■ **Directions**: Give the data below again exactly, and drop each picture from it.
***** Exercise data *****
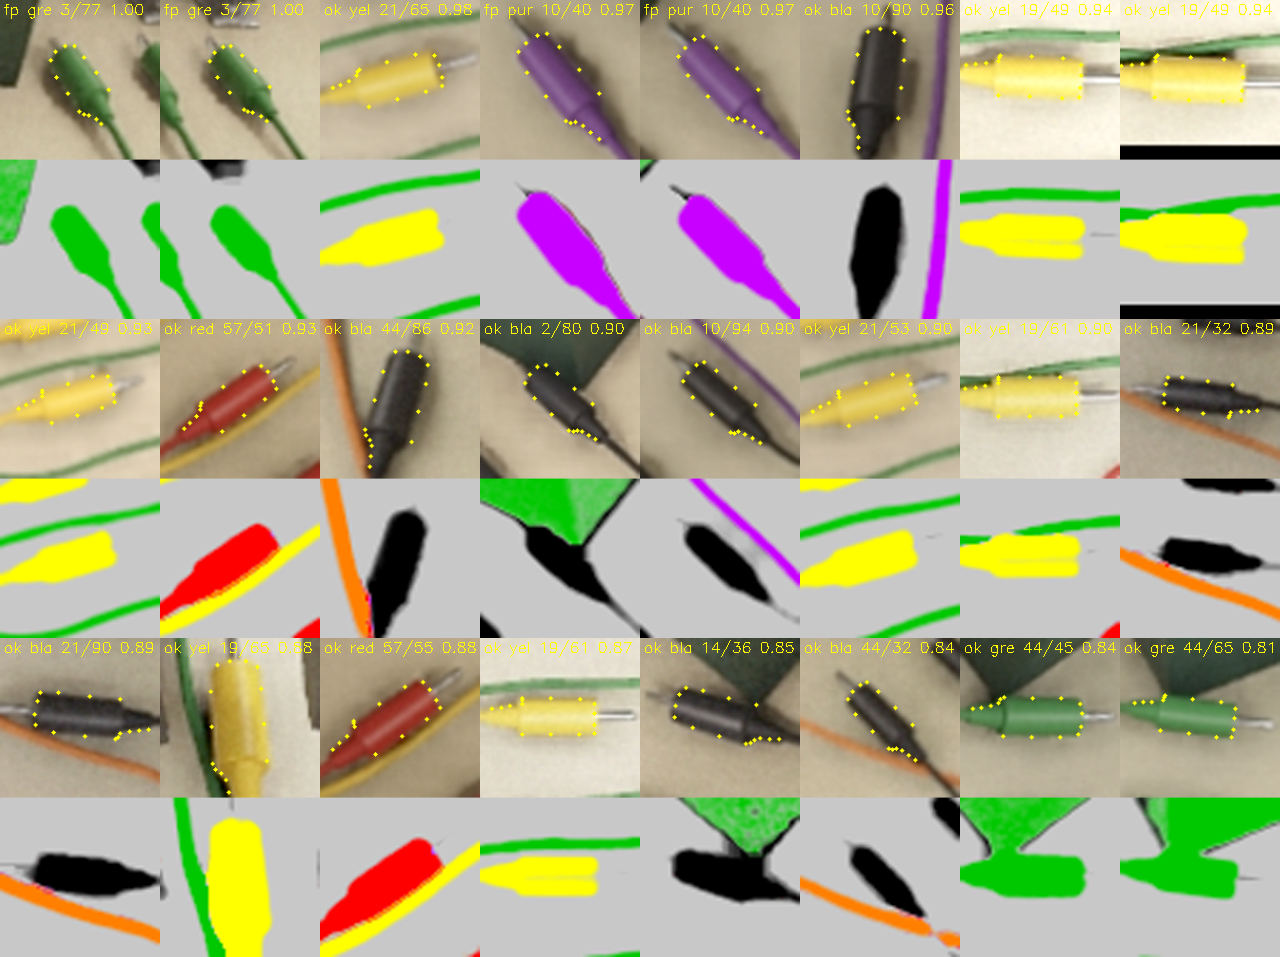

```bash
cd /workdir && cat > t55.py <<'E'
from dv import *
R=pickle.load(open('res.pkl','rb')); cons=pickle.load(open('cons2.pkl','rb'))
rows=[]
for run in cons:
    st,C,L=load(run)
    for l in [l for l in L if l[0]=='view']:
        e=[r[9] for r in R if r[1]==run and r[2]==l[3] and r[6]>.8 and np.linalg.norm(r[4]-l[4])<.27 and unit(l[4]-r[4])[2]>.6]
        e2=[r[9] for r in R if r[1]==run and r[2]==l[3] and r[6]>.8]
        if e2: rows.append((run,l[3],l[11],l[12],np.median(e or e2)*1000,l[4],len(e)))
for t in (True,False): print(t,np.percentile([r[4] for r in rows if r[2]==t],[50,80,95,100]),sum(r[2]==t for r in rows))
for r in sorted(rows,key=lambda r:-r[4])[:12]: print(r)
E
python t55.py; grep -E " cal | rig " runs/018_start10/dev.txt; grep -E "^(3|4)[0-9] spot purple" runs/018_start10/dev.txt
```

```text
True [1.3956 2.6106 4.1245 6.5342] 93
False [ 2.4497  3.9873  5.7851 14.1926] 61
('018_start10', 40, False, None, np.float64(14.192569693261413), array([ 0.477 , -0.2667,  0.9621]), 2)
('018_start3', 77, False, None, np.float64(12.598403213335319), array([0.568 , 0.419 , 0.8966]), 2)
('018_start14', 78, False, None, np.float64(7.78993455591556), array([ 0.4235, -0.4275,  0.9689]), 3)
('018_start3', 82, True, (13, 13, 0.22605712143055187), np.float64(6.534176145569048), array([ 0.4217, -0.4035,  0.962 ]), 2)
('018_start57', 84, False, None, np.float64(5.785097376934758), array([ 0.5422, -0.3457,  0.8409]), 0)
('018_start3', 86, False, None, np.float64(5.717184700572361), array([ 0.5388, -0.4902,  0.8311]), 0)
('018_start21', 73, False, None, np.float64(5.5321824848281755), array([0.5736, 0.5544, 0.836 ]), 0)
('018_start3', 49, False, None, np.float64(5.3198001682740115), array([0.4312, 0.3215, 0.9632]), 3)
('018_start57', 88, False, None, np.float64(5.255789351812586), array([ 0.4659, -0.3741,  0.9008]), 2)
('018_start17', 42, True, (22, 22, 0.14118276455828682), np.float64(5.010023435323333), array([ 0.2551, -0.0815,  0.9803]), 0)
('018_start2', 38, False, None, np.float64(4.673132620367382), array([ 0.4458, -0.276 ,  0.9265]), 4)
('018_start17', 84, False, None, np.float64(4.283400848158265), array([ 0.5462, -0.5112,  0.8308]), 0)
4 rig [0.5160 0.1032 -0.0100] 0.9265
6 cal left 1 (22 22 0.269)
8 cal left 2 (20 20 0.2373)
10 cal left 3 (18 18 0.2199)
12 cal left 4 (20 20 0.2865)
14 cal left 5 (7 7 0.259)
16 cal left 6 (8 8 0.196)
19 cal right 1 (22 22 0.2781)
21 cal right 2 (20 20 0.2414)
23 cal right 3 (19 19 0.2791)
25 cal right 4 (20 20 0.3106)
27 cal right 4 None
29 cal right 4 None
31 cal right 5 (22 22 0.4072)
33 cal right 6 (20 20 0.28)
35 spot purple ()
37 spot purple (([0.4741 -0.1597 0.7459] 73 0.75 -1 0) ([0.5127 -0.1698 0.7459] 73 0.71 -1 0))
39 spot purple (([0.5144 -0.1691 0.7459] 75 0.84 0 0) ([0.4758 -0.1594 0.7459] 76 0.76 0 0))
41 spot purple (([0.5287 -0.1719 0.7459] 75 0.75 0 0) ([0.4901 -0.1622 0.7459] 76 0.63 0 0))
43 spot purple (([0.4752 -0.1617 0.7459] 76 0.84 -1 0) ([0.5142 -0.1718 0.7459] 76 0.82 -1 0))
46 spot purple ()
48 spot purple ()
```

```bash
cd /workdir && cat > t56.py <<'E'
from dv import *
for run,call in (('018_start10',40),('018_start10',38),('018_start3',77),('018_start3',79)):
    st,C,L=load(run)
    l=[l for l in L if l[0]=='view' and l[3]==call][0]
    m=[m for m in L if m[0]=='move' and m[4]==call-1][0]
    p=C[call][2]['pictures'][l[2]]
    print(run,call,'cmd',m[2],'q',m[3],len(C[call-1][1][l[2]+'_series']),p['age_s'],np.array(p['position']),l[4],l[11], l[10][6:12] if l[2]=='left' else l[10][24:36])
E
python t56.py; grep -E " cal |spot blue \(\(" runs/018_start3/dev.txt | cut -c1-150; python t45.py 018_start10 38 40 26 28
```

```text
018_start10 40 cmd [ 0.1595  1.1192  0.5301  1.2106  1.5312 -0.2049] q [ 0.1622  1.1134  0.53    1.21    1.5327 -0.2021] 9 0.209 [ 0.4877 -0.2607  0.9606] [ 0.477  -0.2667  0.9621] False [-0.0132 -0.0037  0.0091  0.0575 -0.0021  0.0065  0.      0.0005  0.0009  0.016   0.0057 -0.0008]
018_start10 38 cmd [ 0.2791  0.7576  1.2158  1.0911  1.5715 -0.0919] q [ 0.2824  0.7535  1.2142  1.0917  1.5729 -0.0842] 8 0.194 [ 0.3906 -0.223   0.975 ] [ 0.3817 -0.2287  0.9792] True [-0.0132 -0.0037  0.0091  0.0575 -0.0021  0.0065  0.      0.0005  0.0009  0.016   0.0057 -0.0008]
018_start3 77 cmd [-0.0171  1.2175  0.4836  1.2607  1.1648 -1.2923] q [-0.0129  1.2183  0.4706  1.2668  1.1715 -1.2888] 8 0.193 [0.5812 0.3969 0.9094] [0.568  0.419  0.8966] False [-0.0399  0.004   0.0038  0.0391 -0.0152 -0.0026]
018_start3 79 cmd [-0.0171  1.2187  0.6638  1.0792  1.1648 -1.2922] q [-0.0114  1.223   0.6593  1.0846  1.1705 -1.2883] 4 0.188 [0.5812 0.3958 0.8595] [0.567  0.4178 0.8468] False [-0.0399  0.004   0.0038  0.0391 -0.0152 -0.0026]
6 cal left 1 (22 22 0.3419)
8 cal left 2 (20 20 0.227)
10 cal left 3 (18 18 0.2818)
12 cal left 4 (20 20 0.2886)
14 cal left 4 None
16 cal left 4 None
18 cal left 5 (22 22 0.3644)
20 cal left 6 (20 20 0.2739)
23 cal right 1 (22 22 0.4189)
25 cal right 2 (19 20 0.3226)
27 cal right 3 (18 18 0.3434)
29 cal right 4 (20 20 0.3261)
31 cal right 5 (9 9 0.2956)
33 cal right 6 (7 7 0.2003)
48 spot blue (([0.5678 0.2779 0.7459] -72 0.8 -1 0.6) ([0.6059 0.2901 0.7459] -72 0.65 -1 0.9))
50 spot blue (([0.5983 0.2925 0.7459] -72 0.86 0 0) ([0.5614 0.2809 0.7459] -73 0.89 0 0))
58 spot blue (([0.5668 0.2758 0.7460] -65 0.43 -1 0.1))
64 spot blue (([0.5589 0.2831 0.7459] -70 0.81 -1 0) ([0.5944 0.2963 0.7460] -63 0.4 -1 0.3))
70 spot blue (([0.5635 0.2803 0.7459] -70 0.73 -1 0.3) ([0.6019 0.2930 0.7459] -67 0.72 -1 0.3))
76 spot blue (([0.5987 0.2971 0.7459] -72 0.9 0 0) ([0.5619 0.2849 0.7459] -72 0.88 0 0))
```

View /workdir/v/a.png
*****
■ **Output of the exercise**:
```bash
cd /workdir && cat > t55.py <<'E'
from dv import *
R=pickle.load(open('res.pkl','rb')); cons=pickle.load(open('cons2.pkl','rb'))
rows=[]
for run in cons:
    st,C,L=load(run)
    for l in [l for l in L if l[0]=='view']:
        e=[r[9] for r in R if r[1]==run and r[2]==l[3] and r[6]>.8 and np.linalg.norm(r[4]-l[4])<.27 and unit(l[4]-r[4])[2]>.6]
        e2=[r[9] for r in R if r[1]==run and r[2]==l[3] and r[6]>.8]
        if e2: rows.append((run,l[3],l[11],l[12],np.median(e or e2)*1000,l[4],len(e)))
for t in (True,False): print(t,np.percentile([r[4] for r in rows if r[2]==t],[50,80,95,100]),sum(r[2]==t for r in rows))
for r in sorted(rows,key=lambda r:-r[4])[:12]: print(r)
E
python t55.py; grep -E " cal | rig " runs/018_start10/dev.txt; grep -E "^(3|4)[0-9] spot purple" runs/018_start10/dev.txt
```

```text
True [1.3956 2.6106 4.1245 6.5342] 93
False [ 2.4497  3.9873  5.7851 14.1926] 61
('018_start10', 40, False, None, np.float64(14.192569693261413), array([ 0.477 , -0.2667,  0.9621]), 2)
('018_start3', 77, False, None, np.float64(12.598403213335319), array([0.568 , 0.419 , 0.8966]), 2)
('018_start14', 78, False, None, np.float64(7.78993455591556), array([ 0.4235, -0.4275,  0.9689]), 3)
('018_start3', 82, True, (13, 13, 0.22605712143055187), np.float64(6.534176145569048), array([ 0.4217, -0.4035,  0.962 ]), 2)
('018_start57', 84, False, None, np.float64(5.785097376934758), array([ 0.5422, -0.3457,  0.8409]), 0)
('018_start3', 86, False, None, np.float64(5.717184700572361), array([ 0.5388, -0.4902,  0.8311]), 0)
('018_start21', 73, False, None, np.float64(5.5321824848281755), array([0.5736, 0.5544, 0.836 ]), 0)
('018_start3', 49, False, None, np.float64(5.3198001682740115), array([0.4312, 0.3215, 0.9632]), 3)
('018_start57', 88, False, None, np.float64(5.255789351812586), array([ 0.4659, -0.3741,  0.9008]), 2)
('018_start17', 42, True, (22, 22, 0.14118276455828682), np.float64(5.010023435323333), array([ 0.2551, -0.0815,  0.9803]), 0)
('018_start2', 38, False, None, np.float64(4.673132620367382), array([ 0.4458, -0.276 ,  0.9265]), 4)
('018_start17', 84, False, None, np.float64(4.283400848158265), array([ 0.5462, -0.5112,  0.8308]), 0)
4 rig [0.5160 0.1032 -0.0100] 0.9265
6 cal left 1 (22 22 0.269)
8 cal left 2 (20 20 0.2373)
10 cal left 3 (18 18 0.2199)
12 cal left 4 (20 20 0.2865)
14 cal left 5 (7 7 0.259)
16 cal left 6 (8 8 0.196)
19 cal right 1 (22 22 0.2781)
21 cal right 2 (20 20 0.2414)
23 cal right 3 (19 19 0.2791)
25 cal right 4 (20 20 0.3106)
27 cal right 4 None
29 cal right 4 None
31 cal right 5 (22 22 0.4072)
33 cal right 6 (20 20 0.28)
35 spot purple ()
37 spot purple (([0.4741 -0.1597 0.7459] 73 0.75 -1 0) ([0.5127 -0.1698 0.7459] 73 0.71 -1 0))
39 spot purple (([0.5144 -0.1691 0.7459] 75 0.84 0 0) ([0.4758 -0.1594 0.7459] 76 0.76 0 0))
41 spot purple (([0.5287 -0.1719 0.7459] 75 0.75 0 0) ([0.4901 -0.1622 0.7459] 76 0.63 0 0))
43 spot purple (([0.4752 -0.1617 0.7459] 76 0.84 -1 0) ([0.5142 -0.1718 0.7459] 76 0.82 -1 0))
46 spot purple ()
48 spot purple ()
```

```bash
cd /workdir && cat > t56.py <<'E'
from dv import *
for run,call in (('018_start10',40),('018_start10',38),('018_start3',77),('018_start3',79)):
    st,C,L=load(run)
    l=[l for l in L if l[0]=='view' and l[3]==call][0]
    m=[m for m in L if m[0]=='move' and m[4]==call-1][0]
    p=C[call][2]['pictures'][l[2]]
    print(run,call,'cmd',m[2],'q',m[3],len(C[call-1][1][l[2]+'_series']),p['age_s'],np.array(p['position']),l[4],l[11], l[10][6:12] if l[2]=='left' else l[10][24:36])
E
python t56.py; grep -E " cal |spot blue \(\(" runs/018_start3/dev.txt | cut -c1-150; python t45.py 018_start10 38 40 26 28
```

```text
018_start10 40 cmd [ 0.1595  1.1192  0.5301  1.2106  1.5312 -0.2049] q [ 0.1622  1.1134  0.53    1.21    1.5327 -0.2021] 9 0.209 [ 0.4877 -0.2607  0.9606] [ 0.477  -0.2667  0.9621] False [-0.0132 -0.0037  0.0091  0.0575 -0.0021  0.0065  0.      0.0005  0.0009  0.016   0.0057 -0.0008]
018_start10 38 cmd [ 0.2791  0.7576  1.2158  1.0911  1.5715 -0.0919] q [ 0.2824  0.7535  1.2142  1.0917  1.5729 -0.0842] 8 0.194 [ 0.3906 -0.223   0.975 ] [ 0.3817 -0.2287  0.9792] True [-0.0132 -0.0037  0.0091  0.0575 -0.0021  0.0065  0.      0.0005  0.0009  0.016   0.0057 -0.0008]
018_start3 77 cmd [-0.0171  1.2175  0.4836  1.2607  1.1648 -1.2923] q [-0.0129  1.2183  0.4706  1.2668  1.1715 -1.2888] 8 0.193 [0.5812 0.3969 0.9094] [0.568  0.419  0.8966] False [-0.0399  0.004   0.0038  0.0391 -0.0152 -0.0026]
018_start3 79 cmd [-0.0171  1.2187  0.6638  1.0792  1.1648 -1.2922] q [-0.0114  1.223   0.6593  1.0846  1.1705 -1.2883] 4 0.188 [0.5812 0.3958 0.8595] [0.567  0.4178 0.8468] False [-0.0399  0.004   0.0038  0.0391 -0.0152 -0.0026]
6 cal left 1 (22 22 0.3419)
8 cal left 2 (20 20 0.227)
10 cal left 3 (18 18 0.2818)
12 cal left 4 (20 20 0.2886)
14 cal left 4 None
16 cal left 4 None
18 cal left 5 (22 22 0.3644)
20 cal left 6 (20 20 0.2739)
23 cal right 1 (22 22 0.4189)
25 cal right 2 (19 20 0.3226)
27 cal right 3 (18 18 0.3434)
29 cal right 4 (20 20 0.3261)
31 cal right 5 (9 9 0.2956)
33 cal right 6 (7 7 0.2003)
48 spot blue (([0.5678 0.2779 0.7459] -72 0.8 -1 0.6) ([0.6059 0.2901 0.7459] -72 0.65 -1 0.9))
50 spot blue (([0.5983 0.2925 0.7459] -72 0.86 0 0) ([0.5614 0.2809 0.7459] -73 0.89 0 0))
58 spot blue (([0.5668 0.2758 0.7460] -65 0.43 -1 0.1))
64 spot blue (([0.5589 0.2831 0.7459] -70 0.81 -1 0) ([0.5944 0.2963 0.7460] -63 0.4 -1 0.3))
70 spot blue (([0.5635 0.2803 0.7459] -70 0.73 -1 0.3) ([0.6019 0.2930 0.7459] -67 0.72 -1 0.3))
76 spot blue (([0.5987 0.2971 0.7459] -72 0.9 0 0) ([0.5619 0.2849 0.7459] -72 0.88 0 0))
```

View /workdir/v/a.png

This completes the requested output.